On Tue, Jan 5, 2016 at 12:07 AM, Erik Nygren <erik+w3@nygren.org> wrote:
> MDNS names (such as "example.local") also provide a way to get at these
> resources without needing to probing adjacent address space since they may
> resolve to public IPv4 or public IPv6 addresses. One way of tackling those
> could be to treat ".local" names as all being private regardless of what
> IPs they resolve to.
>
Adding `.local` makes sense to me, thanks!
> I agree that there are some cases like localhost in particular where this
> is straight-forward (and especially valuable as part of a "(http,localhost)

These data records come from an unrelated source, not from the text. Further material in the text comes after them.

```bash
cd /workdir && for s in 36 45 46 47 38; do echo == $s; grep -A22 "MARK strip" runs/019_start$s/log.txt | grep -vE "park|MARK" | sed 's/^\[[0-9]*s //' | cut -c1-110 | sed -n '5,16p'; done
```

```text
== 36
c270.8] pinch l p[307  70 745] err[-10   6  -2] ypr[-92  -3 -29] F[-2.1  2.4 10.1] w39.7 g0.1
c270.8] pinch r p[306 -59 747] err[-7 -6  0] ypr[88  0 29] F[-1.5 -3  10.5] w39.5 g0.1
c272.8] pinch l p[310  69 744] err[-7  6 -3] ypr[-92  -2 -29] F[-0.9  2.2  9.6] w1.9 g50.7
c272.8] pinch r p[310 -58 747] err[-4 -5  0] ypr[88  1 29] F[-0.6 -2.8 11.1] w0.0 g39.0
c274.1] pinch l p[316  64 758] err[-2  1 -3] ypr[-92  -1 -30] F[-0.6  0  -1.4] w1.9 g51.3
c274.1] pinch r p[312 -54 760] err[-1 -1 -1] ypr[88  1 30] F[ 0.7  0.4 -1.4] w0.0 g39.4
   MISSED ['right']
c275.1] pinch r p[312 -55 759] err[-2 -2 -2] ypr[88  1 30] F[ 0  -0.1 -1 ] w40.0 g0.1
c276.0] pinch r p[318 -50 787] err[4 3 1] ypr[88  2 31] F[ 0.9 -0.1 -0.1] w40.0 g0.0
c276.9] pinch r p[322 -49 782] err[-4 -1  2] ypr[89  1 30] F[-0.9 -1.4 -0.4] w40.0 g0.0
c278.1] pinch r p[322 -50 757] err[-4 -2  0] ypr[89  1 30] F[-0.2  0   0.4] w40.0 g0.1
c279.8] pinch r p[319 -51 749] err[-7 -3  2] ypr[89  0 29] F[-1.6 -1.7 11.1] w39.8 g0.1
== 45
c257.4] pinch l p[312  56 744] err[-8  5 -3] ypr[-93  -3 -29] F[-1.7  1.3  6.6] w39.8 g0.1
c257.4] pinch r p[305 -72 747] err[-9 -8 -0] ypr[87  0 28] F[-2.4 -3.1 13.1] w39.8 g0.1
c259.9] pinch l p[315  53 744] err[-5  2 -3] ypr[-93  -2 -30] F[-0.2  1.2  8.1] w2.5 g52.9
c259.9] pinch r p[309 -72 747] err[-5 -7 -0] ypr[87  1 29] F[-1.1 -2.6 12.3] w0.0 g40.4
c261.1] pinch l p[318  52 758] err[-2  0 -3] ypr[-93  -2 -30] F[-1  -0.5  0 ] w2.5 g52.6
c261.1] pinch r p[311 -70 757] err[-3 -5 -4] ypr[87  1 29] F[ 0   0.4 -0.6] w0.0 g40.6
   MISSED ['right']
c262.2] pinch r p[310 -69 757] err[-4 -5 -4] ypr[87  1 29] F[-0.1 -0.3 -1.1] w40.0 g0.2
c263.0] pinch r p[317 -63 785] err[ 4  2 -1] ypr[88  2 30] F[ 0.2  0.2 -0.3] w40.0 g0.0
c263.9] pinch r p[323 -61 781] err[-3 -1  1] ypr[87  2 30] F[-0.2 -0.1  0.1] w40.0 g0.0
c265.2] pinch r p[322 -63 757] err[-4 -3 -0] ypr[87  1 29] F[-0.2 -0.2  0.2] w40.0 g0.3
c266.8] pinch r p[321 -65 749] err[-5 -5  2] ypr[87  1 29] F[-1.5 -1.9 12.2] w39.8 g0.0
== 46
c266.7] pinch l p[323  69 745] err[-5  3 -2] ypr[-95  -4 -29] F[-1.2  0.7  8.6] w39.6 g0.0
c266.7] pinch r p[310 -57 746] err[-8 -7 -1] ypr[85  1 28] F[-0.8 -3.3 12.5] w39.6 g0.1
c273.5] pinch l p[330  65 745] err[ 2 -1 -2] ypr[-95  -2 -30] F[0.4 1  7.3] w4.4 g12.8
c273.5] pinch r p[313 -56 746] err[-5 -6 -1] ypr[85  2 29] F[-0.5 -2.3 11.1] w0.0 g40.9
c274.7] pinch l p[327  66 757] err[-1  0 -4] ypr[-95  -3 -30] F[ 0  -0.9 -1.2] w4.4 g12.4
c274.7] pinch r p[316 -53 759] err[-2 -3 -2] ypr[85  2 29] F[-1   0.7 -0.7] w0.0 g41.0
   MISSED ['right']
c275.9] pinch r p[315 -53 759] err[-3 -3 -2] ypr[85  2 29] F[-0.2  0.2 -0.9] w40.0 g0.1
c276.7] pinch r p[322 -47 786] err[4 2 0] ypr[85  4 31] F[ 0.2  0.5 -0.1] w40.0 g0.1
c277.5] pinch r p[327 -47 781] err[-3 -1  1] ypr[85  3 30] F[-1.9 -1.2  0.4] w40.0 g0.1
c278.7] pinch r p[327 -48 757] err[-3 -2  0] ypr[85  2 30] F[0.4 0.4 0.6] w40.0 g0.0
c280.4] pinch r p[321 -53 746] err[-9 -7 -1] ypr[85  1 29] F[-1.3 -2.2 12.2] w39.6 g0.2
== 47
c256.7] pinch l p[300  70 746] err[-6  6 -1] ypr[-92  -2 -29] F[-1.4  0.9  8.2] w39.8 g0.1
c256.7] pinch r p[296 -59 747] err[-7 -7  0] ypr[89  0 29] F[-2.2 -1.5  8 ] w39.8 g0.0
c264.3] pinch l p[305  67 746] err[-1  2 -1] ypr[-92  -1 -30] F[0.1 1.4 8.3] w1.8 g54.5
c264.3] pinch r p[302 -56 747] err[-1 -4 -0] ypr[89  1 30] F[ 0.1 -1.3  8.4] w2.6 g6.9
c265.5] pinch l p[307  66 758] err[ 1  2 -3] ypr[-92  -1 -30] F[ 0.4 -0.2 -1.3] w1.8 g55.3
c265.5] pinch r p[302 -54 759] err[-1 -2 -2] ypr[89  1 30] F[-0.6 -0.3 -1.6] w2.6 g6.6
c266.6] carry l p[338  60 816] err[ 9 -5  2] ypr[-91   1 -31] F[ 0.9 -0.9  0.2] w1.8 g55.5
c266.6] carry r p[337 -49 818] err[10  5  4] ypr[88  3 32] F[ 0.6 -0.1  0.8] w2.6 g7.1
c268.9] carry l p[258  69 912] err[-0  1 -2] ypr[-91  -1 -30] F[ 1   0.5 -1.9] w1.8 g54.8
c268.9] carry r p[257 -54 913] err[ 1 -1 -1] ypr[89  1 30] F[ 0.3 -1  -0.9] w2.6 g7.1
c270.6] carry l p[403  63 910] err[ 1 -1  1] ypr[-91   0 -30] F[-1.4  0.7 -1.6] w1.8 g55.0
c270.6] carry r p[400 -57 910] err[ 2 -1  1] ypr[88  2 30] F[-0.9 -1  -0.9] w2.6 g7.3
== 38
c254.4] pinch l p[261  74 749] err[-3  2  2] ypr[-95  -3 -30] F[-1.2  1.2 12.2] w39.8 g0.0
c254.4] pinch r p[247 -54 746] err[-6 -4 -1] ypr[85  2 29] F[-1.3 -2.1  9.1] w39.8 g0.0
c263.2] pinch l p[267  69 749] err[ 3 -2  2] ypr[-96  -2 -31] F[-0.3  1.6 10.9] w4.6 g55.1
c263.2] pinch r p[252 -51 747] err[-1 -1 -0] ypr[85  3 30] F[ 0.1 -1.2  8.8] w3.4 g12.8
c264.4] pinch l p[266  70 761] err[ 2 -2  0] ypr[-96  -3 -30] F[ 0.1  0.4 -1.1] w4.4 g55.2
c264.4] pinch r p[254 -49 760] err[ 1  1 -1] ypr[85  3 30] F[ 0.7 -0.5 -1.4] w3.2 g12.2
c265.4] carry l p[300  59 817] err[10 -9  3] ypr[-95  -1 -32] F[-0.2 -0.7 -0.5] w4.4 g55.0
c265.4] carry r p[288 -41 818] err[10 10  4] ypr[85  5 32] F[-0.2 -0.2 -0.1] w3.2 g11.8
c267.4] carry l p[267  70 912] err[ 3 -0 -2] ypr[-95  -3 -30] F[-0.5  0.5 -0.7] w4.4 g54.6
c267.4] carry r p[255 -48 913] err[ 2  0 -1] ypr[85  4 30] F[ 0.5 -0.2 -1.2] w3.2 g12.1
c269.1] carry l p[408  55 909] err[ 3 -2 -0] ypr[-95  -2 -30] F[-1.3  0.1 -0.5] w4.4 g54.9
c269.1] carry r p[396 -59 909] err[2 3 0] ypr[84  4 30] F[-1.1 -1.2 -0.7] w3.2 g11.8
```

> as secure origins for sub-resources but requiring CORS" story).
>
Right. I think I noted in the doc that enforcing these limitations would
make me happier about not blocking `http://[loopback]` as mixed content.
I'm not happy at all about doing that in the status quo.
On Mon, Jan 4, 2016 at 5:40 PM, Nottingham, Mark <mnotting@akamai.com>
> wrote:
>
>> Are we trying to defend against the case where an attacker looks at the
>> global IPv6 address of the UA and then crafts the attack to probe adjacent
>> space (i.e., within the delegated prefix)?
>>
>
I would like to do this. It sounds like y'all are telling me that that's
hard to do in a well-defined way.
> Or are we just trying to provide (imperfect) defence in depth against
>> attacks against sloppy local services that assume being behind NAT means
>> they're safe?
>>
>
Certainly this.
> I think Richard is on a pretty good path -- expose the primitives that we
>> have reasonably easy access to, and figure out reasonable default
>> behaviours for each.
>>
>
I still don't follow Richard's proposal. What do you think he's suggesting?
:)
> P.S. Maybe this is an opportunity to reopen a discussion of OPTIONS-free
>> CORS; some of these things get quite chatty.
>>
>
Certainly worth exploring. I think you have a concrete proposal floating
around somewhere? Might be worth a separate thread.